1. I diritti umani e la loro tutela
Per diritti umani si intendono comunemente i diritti fondamentali e inalienabili (cioè che non possono essere revocati o sospesi) che ogni persona possiede in quanto essere
umano, e quindi indipendentemente dal fatto di essere cittadino di un particolare Stato o da attributi come il sesso, la razza, la religione, le opinioni politiche, l’orientamento sessuale. I diritti umani in genere vengono divisi in due categorie: diritti civili e politici da una parte, diritti economici, sociali e culturali dall’altra. Nella prima categoria rientrano il diritto alla vita, alla libertà e alla sicurezza, il diritto a non essere sottoposti a schiavitù e tortura, il diritto di avere un trattamento equo di fronte alla legge e subire un giusto processo, il diritto di esprimere liberamente il proprio pensiero e la propria opinione, il diritto di professare liberamente la propria religione (libertà di culto). Nella seconda categoria rientrano invece il diritto al lavoro e alla sua giusta retribuzione, il diritto di possedere un tenore di vita sufficiente a garantire la salute e il benessere propri e della propria famiglia, il diritto all’istruzione. I diritti umani sono caratterizzati dall’universalità (sono cioè applicabili ovunque e in qualunque occasione) e dall’uguaglianza (sono gli stessi per tutti).
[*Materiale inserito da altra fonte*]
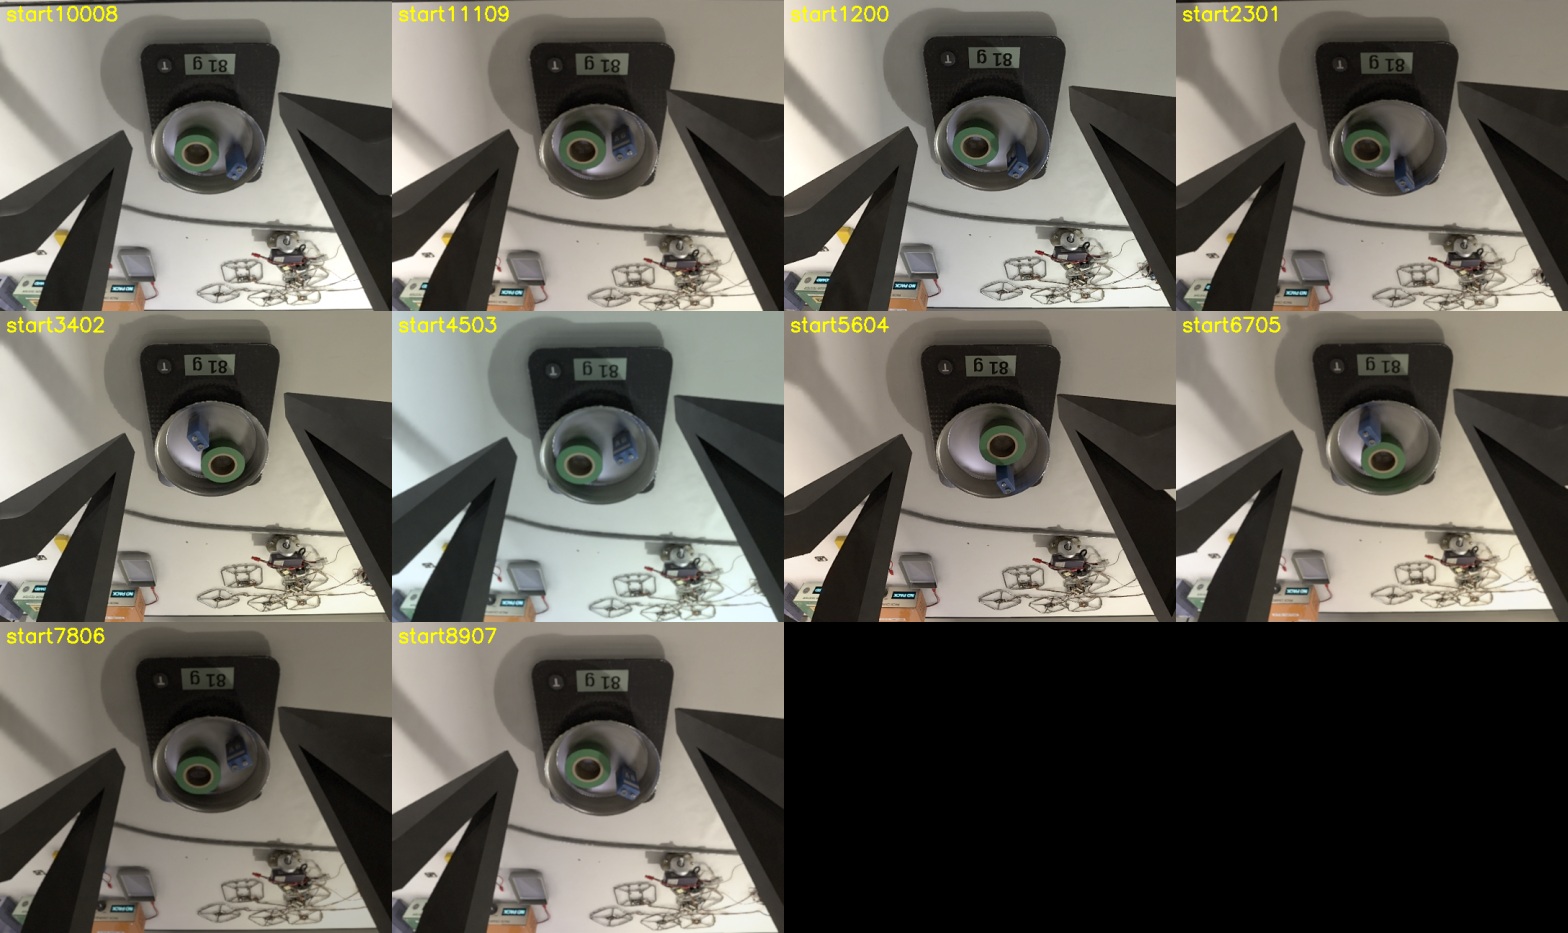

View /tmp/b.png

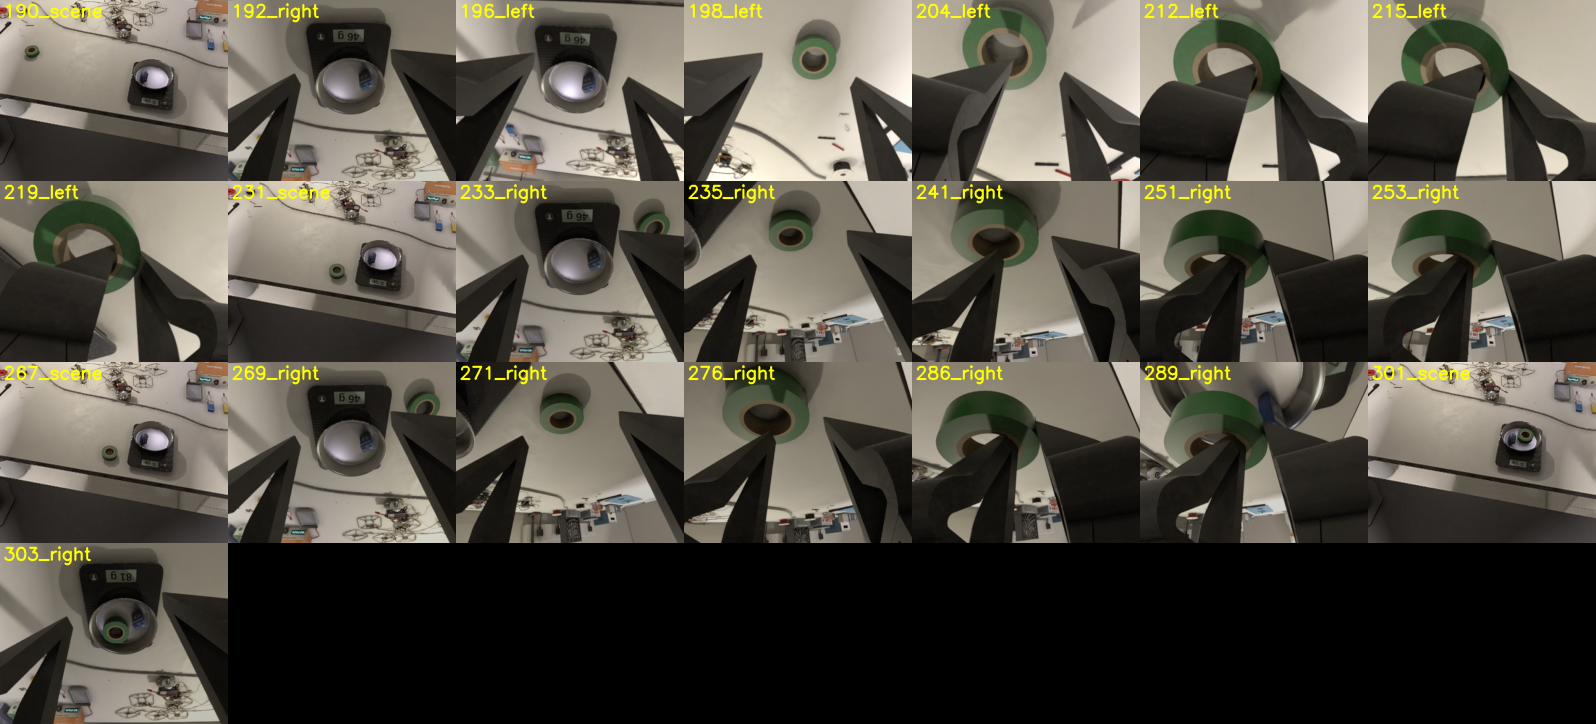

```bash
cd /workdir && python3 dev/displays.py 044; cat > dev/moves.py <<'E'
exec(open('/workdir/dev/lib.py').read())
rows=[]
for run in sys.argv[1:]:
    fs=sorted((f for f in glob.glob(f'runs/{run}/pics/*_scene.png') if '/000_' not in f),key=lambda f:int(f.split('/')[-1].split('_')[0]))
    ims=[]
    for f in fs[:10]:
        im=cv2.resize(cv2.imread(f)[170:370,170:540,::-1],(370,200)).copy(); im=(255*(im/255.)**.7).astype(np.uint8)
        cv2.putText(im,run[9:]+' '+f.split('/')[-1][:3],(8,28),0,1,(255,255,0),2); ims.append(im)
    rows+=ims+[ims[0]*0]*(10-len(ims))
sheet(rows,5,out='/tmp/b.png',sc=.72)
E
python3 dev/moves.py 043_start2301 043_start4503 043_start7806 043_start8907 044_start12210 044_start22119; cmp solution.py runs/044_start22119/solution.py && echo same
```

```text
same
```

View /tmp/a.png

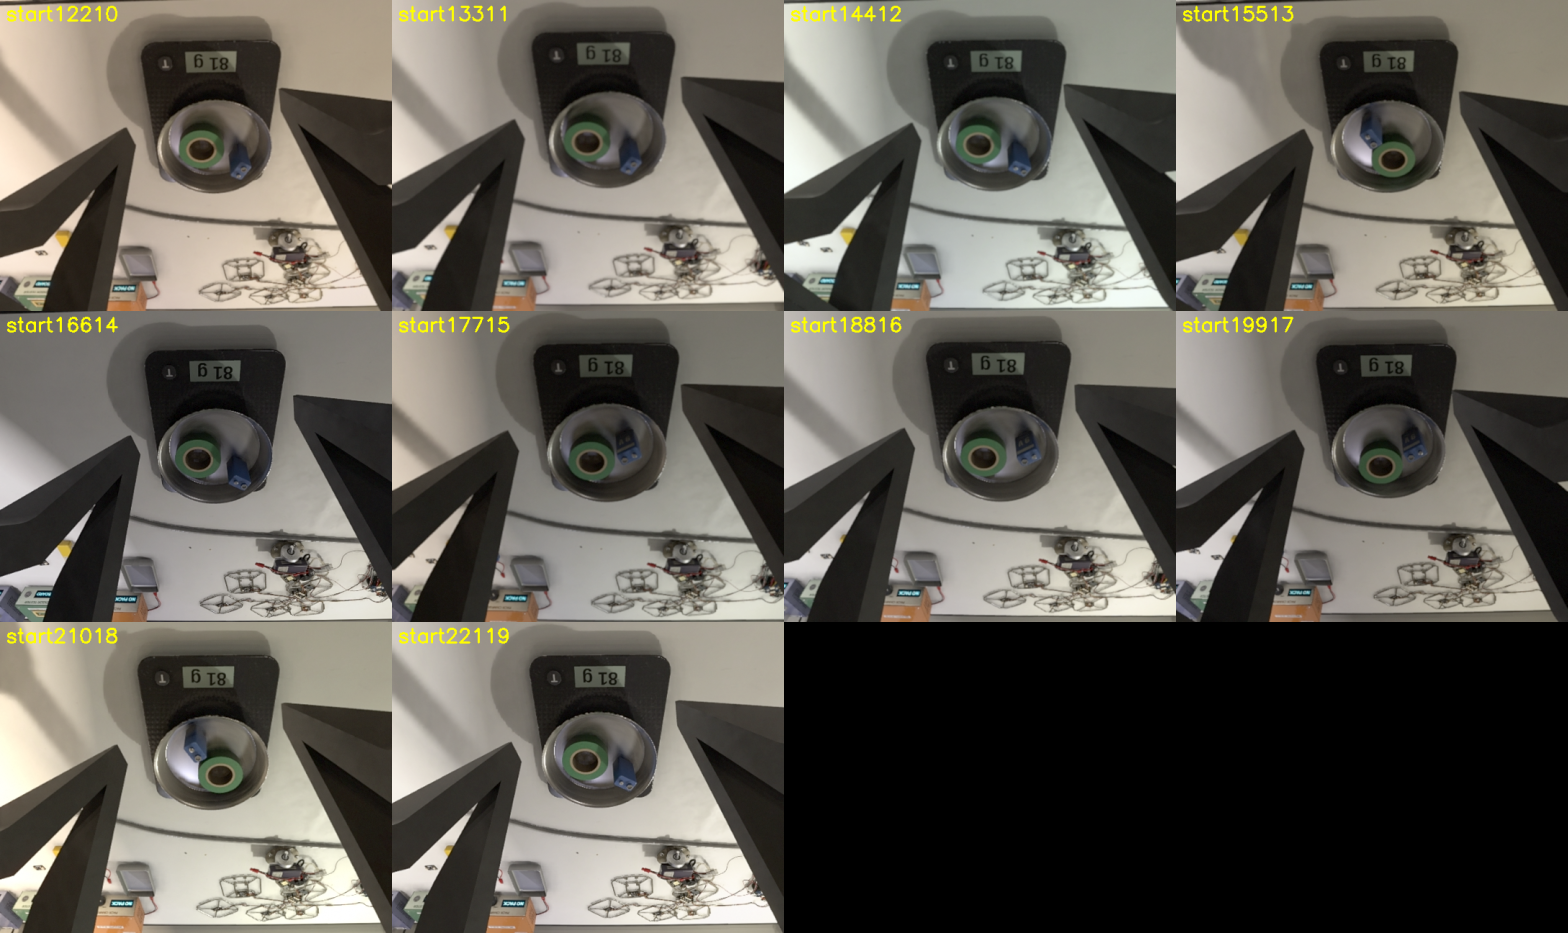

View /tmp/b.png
Nel 1948 l’Onu ha promulgato la Dichiarazione universale dei diritti dell’uomo (▶ Passato&presente), uno dei primi tentativi di far riconoscere i diritti umani a livello internazionale.
Nel 1966 sono state firmate, sempre in seno all’Onu, la Convenzione internazionale
sui diritti civili e politici e la Convenzione internazionale sui diritti economici,
sociali e culturali, che sono diventate ufficialmente parte del diritto internazionale nel 1976, essendo state ratificate da un numero di Paesi sufficiente a farle adottare a livello internazionale. Da allora l’Onu ha il potere di condannare le violazioni dei diritti
umani che avvengono nei vari Paesi del mondo e, nei casi più gravi, di intervenire con strumenti come le sanzioni internazionali e l’invio di osservatori, oppure di contingenti militari, secondo il principio della cosiddetta ingerenza umanitaria.